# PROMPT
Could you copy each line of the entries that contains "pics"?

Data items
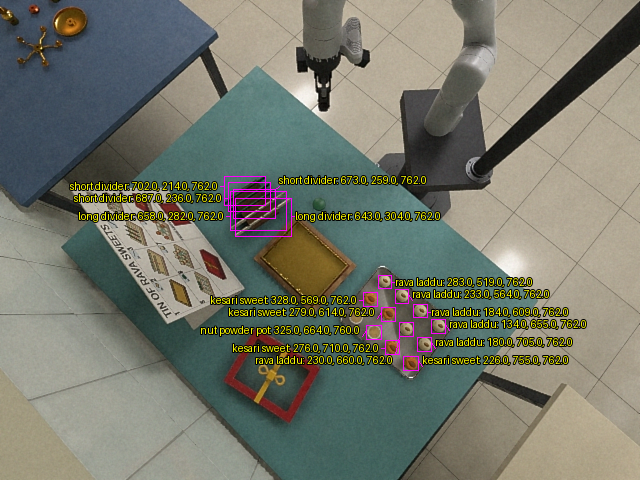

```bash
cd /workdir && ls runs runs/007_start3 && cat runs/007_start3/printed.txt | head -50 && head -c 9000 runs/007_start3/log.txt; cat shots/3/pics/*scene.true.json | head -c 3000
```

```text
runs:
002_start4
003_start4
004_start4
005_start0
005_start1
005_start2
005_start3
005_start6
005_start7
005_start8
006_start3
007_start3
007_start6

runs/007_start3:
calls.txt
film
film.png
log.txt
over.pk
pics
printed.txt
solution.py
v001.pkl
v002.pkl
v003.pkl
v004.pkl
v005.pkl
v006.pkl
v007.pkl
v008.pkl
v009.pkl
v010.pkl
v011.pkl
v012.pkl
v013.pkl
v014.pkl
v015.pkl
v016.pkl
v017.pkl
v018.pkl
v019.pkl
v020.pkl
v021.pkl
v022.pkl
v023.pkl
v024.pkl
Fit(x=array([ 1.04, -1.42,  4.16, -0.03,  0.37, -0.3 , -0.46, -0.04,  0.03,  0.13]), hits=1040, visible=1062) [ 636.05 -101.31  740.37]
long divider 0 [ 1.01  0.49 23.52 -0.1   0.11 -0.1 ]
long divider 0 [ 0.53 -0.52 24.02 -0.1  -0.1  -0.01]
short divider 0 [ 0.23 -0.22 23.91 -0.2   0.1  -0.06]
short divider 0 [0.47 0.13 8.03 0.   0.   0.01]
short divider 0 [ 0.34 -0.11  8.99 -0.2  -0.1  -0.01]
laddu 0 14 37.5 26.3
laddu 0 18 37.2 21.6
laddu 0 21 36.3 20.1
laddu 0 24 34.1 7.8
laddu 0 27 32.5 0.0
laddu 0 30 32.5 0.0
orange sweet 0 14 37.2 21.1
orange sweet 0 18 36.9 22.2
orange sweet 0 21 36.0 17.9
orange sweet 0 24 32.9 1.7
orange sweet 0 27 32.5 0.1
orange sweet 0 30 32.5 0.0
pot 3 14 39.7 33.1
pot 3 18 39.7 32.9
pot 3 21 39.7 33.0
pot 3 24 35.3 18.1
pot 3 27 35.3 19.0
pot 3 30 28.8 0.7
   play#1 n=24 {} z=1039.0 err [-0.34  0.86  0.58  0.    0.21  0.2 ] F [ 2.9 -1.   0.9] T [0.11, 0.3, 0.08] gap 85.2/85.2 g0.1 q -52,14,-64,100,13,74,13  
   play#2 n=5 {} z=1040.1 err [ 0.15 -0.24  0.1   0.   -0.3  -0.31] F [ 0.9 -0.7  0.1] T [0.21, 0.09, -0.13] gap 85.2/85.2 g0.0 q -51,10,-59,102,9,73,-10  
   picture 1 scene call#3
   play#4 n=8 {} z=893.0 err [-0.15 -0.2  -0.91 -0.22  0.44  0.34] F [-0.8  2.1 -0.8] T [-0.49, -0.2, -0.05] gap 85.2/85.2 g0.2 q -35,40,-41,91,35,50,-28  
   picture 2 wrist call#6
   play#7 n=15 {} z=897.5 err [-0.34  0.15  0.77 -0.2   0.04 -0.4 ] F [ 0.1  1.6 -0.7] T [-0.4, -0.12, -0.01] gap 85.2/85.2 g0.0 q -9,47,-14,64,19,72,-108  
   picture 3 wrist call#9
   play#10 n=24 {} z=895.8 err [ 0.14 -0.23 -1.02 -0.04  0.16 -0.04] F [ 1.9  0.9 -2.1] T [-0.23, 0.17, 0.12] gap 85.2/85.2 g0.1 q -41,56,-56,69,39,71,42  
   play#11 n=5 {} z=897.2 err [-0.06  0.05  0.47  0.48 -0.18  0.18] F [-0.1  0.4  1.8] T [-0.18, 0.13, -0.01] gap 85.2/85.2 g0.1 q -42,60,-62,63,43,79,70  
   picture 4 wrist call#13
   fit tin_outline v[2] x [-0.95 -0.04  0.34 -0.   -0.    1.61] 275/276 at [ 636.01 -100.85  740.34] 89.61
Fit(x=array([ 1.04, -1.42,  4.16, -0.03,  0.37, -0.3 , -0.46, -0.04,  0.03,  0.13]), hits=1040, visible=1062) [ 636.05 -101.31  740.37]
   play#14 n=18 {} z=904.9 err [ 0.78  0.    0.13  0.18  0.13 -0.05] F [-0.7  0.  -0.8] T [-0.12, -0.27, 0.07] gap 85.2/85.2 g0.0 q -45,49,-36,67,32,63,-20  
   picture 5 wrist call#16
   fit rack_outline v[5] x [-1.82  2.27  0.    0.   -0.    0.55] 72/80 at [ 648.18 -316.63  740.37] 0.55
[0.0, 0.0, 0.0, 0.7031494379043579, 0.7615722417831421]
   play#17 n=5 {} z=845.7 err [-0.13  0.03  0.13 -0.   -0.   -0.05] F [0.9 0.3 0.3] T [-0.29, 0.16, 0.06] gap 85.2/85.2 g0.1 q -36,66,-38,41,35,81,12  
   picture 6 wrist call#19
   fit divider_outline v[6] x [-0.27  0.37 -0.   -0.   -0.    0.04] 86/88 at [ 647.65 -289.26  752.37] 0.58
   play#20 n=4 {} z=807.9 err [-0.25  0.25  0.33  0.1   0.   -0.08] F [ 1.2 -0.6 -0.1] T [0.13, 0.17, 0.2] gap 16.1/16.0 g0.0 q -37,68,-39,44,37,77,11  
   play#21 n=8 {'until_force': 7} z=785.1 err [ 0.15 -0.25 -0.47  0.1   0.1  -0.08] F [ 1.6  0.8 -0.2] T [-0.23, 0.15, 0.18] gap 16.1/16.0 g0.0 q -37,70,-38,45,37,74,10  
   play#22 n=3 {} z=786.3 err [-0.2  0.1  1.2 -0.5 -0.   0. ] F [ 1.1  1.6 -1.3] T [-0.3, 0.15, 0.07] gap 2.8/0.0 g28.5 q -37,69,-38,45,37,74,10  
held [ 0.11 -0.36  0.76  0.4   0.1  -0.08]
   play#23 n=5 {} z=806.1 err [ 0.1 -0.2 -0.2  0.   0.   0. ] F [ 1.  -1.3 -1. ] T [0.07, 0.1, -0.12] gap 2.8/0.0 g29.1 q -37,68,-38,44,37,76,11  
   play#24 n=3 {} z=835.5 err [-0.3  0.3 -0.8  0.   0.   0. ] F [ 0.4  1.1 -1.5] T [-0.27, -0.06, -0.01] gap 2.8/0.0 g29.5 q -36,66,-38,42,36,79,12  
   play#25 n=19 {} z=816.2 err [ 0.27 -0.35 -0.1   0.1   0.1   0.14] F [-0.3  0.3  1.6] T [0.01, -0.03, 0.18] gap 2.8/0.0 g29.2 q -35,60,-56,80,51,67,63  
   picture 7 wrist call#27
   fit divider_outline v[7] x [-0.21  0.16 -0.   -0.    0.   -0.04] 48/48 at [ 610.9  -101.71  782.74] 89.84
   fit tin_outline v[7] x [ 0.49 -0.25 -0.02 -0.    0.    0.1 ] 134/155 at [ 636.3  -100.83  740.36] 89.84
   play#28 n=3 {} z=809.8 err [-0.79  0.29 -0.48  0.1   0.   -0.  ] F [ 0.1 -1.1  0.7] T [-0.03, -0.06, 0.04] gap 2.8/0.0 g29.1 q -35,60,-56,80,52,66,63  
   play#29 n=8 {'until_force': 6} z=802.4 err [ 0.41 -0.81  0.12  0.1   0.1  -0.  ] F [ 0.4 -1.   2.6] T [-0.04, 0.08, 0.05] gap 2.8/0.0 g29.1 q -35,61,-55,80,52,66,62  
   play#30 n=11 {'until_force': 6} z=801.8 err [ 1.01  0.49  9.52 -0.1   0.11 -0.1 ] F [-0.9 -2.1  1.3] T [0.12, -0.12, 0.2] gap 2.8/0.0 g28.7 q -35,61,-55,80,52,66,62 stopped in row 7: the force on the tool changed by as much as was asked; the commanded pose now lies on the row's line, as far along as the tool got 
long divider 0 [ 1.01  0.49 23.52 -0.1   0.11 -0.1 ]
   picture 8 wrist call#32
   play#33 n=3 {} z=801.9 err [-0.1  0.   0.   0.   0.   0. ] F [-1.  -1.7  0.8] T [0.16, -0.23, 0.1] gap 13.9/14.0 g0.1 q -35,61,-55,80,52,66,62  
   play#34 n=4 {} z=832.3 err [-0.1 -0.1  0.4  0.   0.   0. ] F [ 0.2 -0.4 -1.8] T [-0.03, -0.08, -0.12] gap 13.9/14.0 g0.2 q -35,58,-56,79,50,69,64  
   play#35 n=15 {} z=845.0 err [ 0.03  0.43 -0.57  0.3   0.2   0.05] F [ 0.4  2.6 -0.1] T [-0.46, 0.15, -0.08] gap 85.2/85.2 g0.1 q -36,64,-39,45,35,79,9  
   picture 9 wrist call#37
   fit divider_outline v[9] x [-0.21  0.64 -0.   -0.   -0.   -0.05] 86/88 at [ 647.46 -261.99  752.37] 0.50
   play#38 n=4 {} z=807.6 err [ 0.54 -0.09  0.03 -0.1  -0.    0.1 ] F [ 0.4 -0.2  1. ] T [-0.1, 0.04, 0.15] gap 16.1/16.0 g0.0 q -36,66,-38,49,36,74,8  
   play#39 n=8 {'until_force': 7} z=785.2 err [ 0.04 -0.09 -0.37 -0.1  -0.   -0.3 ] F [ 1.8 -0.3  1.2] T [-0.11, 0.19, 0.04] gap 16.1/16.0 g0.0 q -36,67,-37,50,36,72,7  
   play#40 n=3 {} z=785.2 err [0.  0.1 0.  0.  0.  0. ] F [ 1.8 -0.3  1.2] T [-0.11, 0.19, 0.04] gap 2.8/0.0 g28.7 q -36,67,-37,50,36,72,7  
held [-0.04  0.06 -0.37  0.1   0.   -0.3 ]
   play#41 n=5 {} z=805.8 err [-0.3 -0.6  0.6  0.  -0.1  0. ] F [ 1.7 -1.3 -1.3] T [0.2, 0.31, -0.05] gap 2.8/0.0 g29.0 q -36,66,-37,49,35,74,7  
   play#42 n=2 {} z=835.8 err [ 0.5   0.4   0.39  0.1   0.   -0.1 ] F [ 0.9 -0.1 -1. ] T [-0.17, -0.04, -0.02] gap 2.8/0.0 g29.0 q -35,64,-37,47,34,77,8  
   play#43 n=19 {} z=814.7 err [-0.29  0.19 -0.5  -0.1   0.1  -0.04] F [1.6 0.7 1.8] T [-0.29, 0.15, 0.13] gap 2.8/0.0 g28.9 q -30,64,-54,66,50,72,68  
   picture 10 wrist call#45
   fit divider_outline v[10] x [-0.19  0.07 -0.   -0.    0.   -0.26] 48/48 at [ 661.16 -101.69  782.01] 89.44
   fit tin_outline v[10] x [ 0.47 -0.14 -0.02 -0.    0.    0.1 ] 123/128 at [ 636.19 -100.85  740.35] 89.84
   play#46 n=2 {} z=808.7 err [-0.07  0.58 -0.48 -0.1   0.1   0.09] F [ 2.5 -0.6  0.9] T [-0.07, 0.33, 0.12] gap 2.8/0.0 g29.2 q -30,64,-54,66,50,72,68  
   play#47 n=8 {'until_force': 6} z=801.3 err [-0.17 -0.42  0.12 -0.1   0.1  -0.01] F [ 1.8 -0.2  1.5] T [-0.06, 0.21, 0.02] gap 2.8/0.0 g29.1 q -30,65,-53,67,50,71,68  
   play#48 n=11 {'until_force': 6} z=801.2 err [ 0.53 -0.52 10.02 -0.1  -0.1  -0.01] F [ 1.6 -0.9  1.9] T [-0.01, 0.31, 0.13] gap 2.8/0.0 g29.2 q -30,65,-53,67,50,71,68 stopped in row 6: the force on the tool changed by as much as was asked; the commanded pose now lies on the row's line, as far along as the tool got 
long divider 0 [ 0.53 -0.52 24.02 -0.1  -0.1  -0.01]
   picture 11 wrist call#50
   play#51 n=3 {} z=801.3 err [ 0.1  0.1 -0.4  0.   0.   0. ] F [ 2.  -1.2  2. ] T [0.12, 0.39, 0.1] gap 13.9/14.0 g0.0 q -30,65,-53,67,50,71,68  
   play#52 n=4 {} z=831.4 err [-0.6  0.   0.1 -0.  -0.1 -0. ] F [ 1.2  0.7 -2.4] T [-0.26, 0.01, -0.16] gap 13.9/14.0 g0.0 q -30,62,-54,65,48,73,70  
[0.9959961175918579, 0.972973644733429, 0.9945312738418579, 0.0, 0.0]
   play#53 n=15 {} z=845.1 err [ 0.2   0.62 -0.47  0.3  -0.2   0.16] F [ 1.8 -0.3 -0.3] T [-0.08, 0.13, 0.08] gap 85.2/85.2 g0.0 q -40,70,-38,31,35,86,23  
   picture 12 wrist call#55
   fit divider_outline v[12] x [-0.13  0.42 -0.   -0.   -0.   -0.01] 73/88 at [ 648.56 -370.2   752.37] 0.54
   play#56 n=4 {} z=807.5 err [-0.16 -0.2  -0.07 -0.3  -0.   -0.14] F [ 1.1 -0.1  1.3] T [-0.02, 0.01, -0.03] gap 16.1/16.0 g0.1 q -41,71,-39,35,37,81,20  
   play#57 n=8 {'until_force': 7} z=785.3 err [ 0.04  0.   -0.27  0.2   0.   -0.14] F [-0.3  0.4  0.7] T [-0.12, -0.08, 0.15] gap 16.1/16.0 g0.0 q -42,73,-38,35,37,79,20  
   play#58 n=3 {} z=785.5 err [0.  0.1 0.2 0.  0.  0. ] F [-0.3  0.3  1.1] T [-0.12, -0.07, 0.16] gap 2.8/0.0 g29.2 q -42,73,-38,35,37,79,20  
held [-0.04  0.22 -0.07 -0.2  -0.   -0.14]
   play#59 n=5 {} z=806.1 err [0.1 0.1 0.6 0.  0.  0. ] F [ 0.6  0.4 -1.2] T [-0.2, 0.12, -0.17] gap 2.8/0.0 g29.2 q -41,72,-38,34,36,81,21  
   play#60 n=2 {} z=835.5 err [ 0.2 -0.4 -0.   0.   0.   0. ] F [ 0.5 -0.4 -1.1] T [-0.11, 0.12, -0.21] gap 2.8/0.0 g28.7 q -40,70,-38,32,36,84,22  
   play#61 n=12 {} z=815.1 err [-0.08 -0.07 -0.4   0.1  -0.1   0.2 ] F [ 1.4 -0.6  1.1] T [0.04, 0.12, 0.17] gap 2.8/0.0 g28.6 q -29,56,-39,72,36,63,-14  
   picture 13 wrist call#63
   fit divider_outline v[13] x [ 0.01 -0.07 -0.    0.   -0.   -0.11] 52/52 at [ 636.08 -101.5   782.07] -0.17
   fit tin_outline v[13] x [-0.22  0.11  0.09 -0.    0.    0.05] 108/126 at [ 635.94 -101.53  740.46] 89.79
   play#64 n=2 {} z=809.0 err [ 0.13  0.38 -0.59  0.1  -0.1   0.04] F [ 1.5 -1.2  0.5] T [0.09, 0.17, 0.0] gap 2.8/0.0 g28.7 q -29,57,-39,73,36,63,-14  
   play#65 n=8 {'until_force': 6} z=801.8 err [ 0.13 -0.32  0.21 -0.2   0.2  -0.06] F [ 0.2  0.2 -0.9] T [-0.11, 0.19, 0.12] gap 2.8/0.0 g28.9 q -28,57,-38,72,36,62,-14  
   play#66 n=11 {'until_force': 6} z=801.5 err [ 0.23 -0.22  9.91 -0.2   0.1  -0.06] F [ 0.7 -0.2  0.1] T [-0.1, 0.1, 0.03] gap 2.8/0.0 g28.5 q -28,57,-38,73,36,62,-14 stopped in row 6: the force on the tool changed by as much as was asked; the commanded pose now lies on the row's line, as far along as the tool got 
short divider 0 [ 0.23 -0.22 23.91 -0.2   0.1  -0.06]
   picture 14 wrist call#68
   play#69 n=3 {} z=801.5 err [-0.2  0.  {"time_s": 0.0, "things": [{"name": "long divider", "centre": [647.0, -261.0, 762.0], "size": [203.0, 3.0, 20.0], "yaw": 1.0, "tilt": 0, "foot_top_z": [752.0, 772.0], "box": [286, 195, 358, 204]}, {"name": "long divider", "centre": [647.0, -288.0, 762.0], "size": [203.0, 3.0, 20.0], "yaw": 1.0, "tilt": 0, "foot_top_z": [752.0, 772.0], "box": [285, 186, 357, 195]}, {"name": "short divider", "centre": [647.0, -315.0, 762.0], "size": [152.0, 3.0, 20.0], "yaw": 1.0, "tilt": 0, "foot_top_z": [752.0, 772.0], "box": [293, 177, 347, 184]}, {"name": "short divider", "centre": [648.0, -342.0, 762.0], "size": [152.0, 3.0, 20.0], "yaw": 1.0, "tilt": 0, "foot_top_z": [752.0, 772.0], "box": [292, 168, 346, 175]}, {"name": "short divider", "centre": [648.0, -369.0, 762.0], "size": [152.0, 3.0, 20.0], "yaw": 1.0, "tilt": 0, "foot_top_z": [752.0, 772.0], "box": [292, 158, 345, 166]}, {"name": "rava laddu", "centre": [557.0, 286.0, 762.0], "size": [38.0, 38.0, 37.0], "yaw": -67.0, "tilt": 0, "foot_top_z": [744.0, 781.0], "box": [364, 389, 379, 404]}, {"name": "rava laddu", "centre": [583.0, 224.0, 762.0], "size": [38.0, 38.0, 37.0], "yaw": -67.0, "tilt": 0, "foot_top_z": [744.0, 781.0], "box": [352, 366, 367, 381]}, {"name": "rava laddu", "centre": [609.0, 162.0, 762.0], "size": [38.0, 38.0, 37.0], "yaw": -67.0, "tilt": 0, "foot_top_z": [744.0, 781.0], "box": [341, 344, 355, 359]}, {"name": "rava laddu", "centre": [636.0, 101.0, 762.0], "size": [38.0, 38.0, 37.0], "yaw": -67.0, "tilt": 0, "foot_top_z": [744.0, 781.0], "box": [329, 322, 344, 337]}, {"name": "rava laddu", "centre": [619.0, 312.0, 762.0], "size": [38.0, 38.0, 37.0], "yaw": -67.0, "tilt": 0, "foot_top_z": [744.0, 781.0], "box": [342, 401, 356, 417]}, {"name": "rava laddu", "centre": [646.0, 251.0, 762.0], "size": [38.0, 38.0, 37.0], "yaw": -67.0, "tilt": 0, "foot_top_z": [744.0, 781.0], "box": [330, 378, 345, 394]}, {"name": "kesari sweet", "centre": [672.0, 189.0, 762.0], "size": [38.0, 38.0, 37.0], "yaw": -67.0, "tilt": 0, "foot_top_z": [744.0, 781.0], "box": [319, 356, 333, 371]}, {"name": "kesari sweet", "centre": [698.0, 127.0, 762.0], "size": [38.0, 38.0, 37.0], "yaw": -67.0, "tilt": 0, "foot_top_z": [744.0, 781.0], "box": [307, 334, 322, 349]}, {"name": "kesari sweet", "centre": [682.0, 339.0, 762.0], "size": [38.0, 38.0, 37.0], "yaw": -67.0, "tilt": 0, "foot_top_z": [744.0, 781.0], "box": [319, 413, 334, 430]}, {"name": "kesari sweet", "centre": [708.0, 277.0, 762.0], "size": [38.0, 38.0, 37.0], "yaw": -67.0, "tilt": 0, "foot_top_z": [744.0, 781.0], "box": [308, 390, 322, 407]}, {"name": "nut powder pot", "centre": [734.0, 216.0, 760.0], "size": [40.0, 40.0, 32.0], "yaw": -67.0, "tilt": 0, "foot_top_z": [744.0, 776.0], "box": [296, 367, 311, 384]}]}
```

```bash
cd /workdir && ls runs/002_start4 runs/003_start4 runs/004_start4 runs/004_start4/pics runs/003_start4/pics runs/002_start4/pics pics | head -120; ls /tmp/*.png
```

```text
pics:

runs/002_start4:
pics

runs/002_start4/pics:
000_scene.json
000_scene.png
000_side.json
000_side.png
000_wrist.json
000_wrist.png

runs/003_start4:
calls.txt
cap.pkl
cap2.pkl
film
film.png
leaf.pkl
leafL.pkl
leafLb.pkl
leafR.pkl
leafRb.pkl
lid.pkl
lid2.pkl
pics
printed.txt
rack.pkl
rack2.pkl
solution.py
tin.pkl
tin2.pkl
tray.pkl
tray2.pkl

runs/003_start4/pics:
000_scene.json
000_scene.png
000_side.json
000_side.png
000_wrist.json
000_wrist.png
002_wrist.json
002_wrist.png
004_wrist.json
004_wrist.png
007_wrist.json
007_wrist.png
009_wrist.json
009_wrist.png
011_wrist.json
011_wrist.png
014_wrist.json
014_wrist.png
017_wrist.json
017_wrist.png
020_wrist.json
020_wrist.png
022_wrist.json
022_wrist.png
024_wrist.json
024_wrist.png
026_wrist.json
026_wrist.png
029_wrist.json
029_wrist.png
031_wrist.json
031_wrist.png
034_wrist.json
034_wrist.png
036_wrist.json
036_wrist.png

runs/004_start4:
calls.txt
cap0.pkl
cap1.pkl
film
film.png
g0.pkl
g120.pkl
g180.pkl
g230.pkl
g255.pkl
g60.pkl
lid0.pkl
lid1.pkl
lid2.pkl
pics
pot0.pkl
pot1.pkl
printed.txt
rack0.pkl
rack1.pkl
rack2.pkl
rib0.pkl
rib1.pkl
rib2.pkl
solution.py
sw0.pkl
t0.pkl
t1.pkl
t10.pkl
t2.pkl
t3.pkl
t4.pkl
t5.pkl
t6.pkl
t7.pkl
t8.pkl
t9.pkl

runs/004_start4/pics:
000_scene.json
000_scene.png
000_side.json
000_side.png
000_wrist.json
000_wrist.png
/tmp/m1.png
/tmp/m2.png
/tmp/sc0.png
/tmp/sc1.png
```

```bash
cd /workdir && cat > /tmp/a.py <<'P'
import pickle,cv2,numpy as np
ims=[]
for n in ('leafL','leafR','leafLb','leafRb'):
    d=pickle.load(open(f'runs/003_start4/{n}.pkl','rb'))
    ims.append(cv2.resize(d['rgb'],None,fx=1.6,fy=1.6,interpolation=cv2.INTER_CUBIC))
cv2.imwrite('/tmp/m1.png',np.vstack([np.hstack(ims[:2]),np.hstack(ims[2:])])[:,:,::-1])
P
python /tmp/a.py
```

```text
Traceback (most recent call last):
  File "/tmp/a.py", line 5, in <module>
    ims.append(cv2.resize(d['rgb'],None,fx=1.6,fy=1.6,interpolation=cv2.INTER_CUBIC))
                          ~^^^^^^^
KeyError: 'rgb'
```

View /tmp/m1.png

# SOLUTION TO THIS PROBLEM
cd /workdir && ls runs runs/007_start3 && cat runs/007_start3/printed.txt | head -50 && head -c 9000 runs/007_start3/log.txt; cat shots/3/pics/*scene.true.json | head -c 3000
pics
cd /workdir && ls runs/002_start4 runs/003_start4 runs/004_start4 runs/004_start4/pics runs/003_start4/pics runs/002_start4/pics pics | head -120; ls /tmp/*.png
pics:
pics
runs/002_start4/pics:
pics
runs/003_start4/pics:
pics
runs/004_start4/pics:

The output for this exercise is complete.